The three shareholders together control less than 1 percent of outstanding shares for Target and Best Buy. But as the controversy continues to build, their recommendations will probably keep the pressure on Target executives to renounce the donations. Target is the principal focus of the protests because the store is a better-known retail brand — and because it has long adopted an image of social concern, with programs supporting local schools and environmental initiatives, and domestic-partner benefits for store employees. By developing a more hip and urban following, the Minnesota-based chain has ironically left itself more open to campaigns like the present one, which accuses Target of corporate hypocrisy.

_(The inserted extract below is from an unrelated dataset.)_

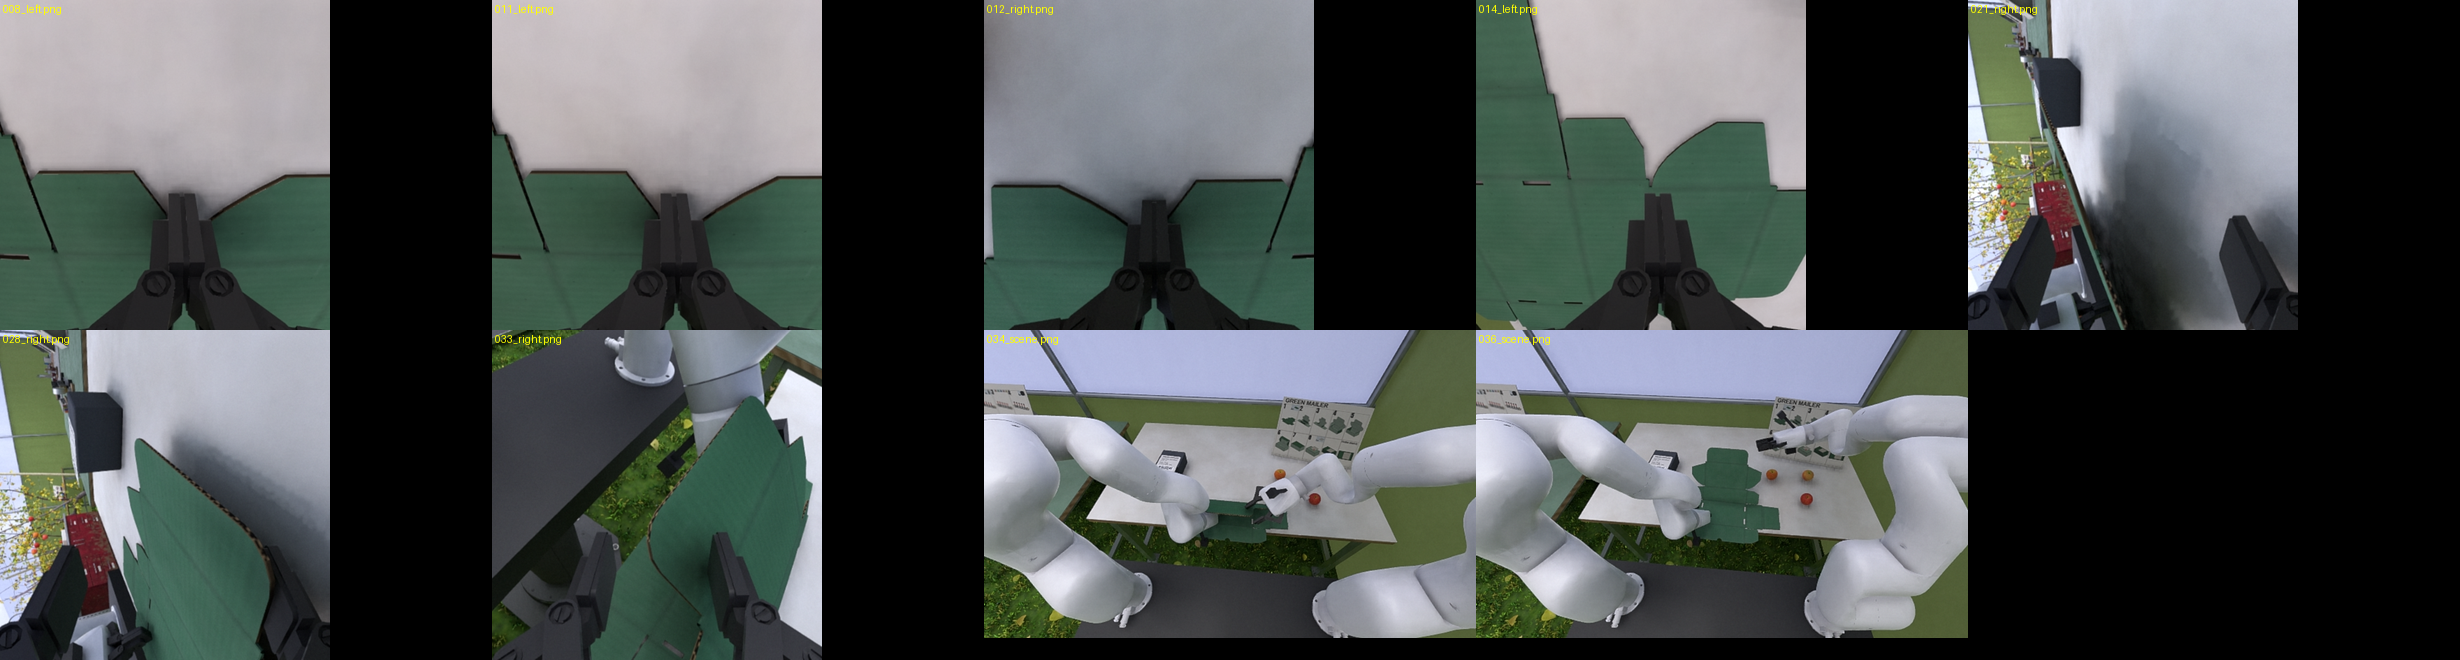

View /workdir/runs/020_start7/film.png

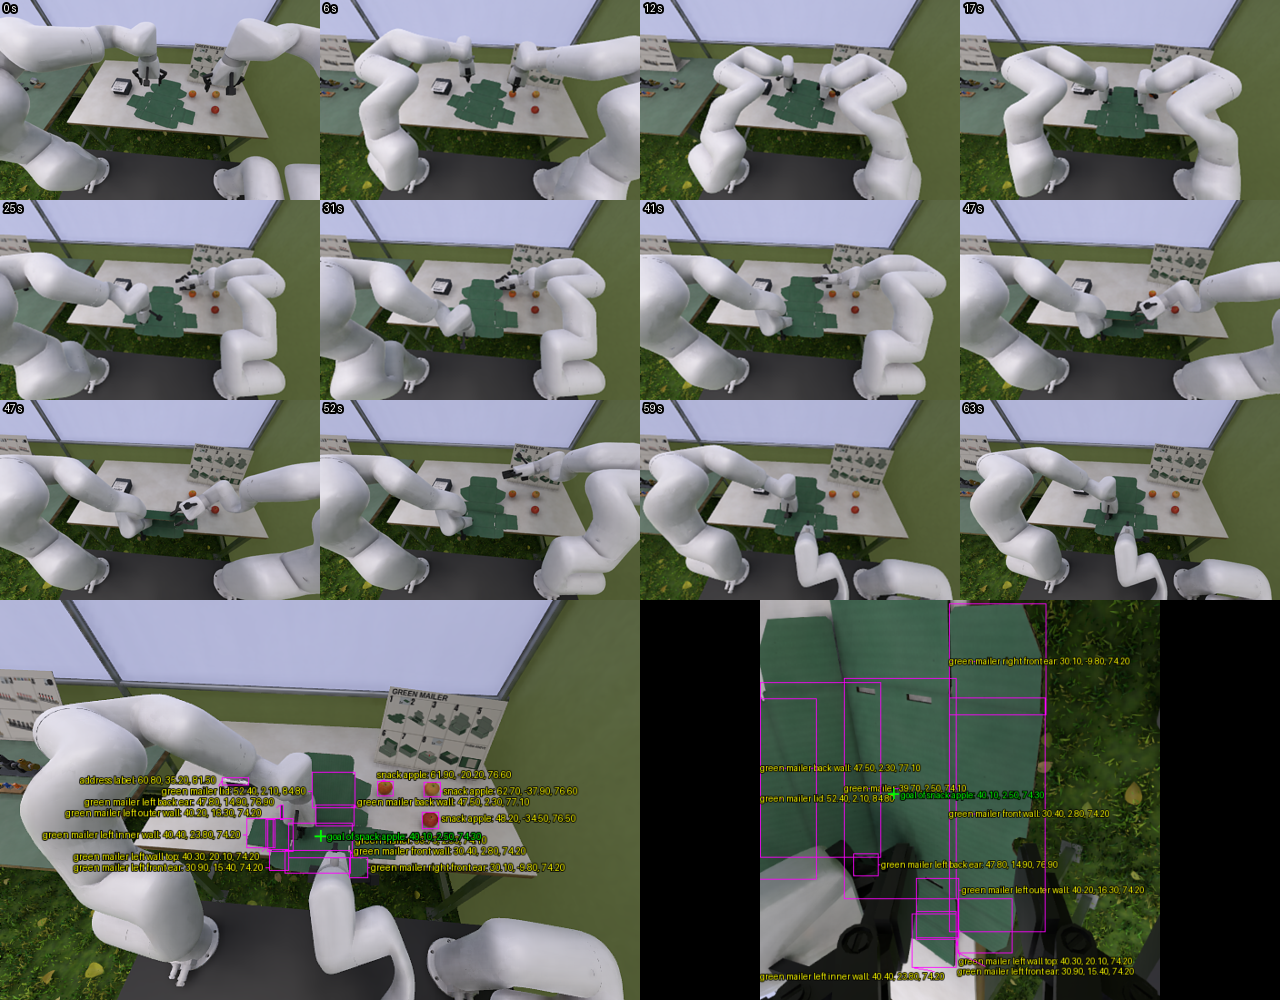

MoveOn also produced a national ad promoting the Target boycott — but officials with the cable network MSNBC turned the spot down, claiming that it violated a network policy banning ads that target individual businesses. As the AP reports, MSNBC would likely face its own backlash from advertisers if it appeared to side with MoveOn in this fight — even though the network has a stable of prime-time liberal commentators who support gay-marriage rights.

http://news.yahoo.com/s/yblog_upshot/20100820/el_yblog_upshot/shareholders-weigh-in-on-target-and-best-buys-political-giving

Book
24th August 2010, 07:54 AM
boycotts and public pressure campaigns

Meanwhile Hetero White Christian Goyim go to work and do their shopping in the evening.

:oo-->

Saul Mine
24th August 2010, 11:01 AM
"A good corporate political contribution policy should prevent the kind of debacle Target and Best Buy walked into," Trillium vice president Shelley Alpern told the AP. "We expect companies to evaluate candidates based upon the range of their positions — not simply one area — and assess whether they are in alignment with their core values. But these companies' policies are clearly lacking that."

Policies are not judged by anyone outside the company until after a deal has blown up in someone's face. What this guy means is they expect the honchos to guess better.

IMO corporations should not be allowed to donate to political candidates at all. Their stated purpose is to generate profits, so they should give that money to stock holders and advise the stockholders on who to give it to.